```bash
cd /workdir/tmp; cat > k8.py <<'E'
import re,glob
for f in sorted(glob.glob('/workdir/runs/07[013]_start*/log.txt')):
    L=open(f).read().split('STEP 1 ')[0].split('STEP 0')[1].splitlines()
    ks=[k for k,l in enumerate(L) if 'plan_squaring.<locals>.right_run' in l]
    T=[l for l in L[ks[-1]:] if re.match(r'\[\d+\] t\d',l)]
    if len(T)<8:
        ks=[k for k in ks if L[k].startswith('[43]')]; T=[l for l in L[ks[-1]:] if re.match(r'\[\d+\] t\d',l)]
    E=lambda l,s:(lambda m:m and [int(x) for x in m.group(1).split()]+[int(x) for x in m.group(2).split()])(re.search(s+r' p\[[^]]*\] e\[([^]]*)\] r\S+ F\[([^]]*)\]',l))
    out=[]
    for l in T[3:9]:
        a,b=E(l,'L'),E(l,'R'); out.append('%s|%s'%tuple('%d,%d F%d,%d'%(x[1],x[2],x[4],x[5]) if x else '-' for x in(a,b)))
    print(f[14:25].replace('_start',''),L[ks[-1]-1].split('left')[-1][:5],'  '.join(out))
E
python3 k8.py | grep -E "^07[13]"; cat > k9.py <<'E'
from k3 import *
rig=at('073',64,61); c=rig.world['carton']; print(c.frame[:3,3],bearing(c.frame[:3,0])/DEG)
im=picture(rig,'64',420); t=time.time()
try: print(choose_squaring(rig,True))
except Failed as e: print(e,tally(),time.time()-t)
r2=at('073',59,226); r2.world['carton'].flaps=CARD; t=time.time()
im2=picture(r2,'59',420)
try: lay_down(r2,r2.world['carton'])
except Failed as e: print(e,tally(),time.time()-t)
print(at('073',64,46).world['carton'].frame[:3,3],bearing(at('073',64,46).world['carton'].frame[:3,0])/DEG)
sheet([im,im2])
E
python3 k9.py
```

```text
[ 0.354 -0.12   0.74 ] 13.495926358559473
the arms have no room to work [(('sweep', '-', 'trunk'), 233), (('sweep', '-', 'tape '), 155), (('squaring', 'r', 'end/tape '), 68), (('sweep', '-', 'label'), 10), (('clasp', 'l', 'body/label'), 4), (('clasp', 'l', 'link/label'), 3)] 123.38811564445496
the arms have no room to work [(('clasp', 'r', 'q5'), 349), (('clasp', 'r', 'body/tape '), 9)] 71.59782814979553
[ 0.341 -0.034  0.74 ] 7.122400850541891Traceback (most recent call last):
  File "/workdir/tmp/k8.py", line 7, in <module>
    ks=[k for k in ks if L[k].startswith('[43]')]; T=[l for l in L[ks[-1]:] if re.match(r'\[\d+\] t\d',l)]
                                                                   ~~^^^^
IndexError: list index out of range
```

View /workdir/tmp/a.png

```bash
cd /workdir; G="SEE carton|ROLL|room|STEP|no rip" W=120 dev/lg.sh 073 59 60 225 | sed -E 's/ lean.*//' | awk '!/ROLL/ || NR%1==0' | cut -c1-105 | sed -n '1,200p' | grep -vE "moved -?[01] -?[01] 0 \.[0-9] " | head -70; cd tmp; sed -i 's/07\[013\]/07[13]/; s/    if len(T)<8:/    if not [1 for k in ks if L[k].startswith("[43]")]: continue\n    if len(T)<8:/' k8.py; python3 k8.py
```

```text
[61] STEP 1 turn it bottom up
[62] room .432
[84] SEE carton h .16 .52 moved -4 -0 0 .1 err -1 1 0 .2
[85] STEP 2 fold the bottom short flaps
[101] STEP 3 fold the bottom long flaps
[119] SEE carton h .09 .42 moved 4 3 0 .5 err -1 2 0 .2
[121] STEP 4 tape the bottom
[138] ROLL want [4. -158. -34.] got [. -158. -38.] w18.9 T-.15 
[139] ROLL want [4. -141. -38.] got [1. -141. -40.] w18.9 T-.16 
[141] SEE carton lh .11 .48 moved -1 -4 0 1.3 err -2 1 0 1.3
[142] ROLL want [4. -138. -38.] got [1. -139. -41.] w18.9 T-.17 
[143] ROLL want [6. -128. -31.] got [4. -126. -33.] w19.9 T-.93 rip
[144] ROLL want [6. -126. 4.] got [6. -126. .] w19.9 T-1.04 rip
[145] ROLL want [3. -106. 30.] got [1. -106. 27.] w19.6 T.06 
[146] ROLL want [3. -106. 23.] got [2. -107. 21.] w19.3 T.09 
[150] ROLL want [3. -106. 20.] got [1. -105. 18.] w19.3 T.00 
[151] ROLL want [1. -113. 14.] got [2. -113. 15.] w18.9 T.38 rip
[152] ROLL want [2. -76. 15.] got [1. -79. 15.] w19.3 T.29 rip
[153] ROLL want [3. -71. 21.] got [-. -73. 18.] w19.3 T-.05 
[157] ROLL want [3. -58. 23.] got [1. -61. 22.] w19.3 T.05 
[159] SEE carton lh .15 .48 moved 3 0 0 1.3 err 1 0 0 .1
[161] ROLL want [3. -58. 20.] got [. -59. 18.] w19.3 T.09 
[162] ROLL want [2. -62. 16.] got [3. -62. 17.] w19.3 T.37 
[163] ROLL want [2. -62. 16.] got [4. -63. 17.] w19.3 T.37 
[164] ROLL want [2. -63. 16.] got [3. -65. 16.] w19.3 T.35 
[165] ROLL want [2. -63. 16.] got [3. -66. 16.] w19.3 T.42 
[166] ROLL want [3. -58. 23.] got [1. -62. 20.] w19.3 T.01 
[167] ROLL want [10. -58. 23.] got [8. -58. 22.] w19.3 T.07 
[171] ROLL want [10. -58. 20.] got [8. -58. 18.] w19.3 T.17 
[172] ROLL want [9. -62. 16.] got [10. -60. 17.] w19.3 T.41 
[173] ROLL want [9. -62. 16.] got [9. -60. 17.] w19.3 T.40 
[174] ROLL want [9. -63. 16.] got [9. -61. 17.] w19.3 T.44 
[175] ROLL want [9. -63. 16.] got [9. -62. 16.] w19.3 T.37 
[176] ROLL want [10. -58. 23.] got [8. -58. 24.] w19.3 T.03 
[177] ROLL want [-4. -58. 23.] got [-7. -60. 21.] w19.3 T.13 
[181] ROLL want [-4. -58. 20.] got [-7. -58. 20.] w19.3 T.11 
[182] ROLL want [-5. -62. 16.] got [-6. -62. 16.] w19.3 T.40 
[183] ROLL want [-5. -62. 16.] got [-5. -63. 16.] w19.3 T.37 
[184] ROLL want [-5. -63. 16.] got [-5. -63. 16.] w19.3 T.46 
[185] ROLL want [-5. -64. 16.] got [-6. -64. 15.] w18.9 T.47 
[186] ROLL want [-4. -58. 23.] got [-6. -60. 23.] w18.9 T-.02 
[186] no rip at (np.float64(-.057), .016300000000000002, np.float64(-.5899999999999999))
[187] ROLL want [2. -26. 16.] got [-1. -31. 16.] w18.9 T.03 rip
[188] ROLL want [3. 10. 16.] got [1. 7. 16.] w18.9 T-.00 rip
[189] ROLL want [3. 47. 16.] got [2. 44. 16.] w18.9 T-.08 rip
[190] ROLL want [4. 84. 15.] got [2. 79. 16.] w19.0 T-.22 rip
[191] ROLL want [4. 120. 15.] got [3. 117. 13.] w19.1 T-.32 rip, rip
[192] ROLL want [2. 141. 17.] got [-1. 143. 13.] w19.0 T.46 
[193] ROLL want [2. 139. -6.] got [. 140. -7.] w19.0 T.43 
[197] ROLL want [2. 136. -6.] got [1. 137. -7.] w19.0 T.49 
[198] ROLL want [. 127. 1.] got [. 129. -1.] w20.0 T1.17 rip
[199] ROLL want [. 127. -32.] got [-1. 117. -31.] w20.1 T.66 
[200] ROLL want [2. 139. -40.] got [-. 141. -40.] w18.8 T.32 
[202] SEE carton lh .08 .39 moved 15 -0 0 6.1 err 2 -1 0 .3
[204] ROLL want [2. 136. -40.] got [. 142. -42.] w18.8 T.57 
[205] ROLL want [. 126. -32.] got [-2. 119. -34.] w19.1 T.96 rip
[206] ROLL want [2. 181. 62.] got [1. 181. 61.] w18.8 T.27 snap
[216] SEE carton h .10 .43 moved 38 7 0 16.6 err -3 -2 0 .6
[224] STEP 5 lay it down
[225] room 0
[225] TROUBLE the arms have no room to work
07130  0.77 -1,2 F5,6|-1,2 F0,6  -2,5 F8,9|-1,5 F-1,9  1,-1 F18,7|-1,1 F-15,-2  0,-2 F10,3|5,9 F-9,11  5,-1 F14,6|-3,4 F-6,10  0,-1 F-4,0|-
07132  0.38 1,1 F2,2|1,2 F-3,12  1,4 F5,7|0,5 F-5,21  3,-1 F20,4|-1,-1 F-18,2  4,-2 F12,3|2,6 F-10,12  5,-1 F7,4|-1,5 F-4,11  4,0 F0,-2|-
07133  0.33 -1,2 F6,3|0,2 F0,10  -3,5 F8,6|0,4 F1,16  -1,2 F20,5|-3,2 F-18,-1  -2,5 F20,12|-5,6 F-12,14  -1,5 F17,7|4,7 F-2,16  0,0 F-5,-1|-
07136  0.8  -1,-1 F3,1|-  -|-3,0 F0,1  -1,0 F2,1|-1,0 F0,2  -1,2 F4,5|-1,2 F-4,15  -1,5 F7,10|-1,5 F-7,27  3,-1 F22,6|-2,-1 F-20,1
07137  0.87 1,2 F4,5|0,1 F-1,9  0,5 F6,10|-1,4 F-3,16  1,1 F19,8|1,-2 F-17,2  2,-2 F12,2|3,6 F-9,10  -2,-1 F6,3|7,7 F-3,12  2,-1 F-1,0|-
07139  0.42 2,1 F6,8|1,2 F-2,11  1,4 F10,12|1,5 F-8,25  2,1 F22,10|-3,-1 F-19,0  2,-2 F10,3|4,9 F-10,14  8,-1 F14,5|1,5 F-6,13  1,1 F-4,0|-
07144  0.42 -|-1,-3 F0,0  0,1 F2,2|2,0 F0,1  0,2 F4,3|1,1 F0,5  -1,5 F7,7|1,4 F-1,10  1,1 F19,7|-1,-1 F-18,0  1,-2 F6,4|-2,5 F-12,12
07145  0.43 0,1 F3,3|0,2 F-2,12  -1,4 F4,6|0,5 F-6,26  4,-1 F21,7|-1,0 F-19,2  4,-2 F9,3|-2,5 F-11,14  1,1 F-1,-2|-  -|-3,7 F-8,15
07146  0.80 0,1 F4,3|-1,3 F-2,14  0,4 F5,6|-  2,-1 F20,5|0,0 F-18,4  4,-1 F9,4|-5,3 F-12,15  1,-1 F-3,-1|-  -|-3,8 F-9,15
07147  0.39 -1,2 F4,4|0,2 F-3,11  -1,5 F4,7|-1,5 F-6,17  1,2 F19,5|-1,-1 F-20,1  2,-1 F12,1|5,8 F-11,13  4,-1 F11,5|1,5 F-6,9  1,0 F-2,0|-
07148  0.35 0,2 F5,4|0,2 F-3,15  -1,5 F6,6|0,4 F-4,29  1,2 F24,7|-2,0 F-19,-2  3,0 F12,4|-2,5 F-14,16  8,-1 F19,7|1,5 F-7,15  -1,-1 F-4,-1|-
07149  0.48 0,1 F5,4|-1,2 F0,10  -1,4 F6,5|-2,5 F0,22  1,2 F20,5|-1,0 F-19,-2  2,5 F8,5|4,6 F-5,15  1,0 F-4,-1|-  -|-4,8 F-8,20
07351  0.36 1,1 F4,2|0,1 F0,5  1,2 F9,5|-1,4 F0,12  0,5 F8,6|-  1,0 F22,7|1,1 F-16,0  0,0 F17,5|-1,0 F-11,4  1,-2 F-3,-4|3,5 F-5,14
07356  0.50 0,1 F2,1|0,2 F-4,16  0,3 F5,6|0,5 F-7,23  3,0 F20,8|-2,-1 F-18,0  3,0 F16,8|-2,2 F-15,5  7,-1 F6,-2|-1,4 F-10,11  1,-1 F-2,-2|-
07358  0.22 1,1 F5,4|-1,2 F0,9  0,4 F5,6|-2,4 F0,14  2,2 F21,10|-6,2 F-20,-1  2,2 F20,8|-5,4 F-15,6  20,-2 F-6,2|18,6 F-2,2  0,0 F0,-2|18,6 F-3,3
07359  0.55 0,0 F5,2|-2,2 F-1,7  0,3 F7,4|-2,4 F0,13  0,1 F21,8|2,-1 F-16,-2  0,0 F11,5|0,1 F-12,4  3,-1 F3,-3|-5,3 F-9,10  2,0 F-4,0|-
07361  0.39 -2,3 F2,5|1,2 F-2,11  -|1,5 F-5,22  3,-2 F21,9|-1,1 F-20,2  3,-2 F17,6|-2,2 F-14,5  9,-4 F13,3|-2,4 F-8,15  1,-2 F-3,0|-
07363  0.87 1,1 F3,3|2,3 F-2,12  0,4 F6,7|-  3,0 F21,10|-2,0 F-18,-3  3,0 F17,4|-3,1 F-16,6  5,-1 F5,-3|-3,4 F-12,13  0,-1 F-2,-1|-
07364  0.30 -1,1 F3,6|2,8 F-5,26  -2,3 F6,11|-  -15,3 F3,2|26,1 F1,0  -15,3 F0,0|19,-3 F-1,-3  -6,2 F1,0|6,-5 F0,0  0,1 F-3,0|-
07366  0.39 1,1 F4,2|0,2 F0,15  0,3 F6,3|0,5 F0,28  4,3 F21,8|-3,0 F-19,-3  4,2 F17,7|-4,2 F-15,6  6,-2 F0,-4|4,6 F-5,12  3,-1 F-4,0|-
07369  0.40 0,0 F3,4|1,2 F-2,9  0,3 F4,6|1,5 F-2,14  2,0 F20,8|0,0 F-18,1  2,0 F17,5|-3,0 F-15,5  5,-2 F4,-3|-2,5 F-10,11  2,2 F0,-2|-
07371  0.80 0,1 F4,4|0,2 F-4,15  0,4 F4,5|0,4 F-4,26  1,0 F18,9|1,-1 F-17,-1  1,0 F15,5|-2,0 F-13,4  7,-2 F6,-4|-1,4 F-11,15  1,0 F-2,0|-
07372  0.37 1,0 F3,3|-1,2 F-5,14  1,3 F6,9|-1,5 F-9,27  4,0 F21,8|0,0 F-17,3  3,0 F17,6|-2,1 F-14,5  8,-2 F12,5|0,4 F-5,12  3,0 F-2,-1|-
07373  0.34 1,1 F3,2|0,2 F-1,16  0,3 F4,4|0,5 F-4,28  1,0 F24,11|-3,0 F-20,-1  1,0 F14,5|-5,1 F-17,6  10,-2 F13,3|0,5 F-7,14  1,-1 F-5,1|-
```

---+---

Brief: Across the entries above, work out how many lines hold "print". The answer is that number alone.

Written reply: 6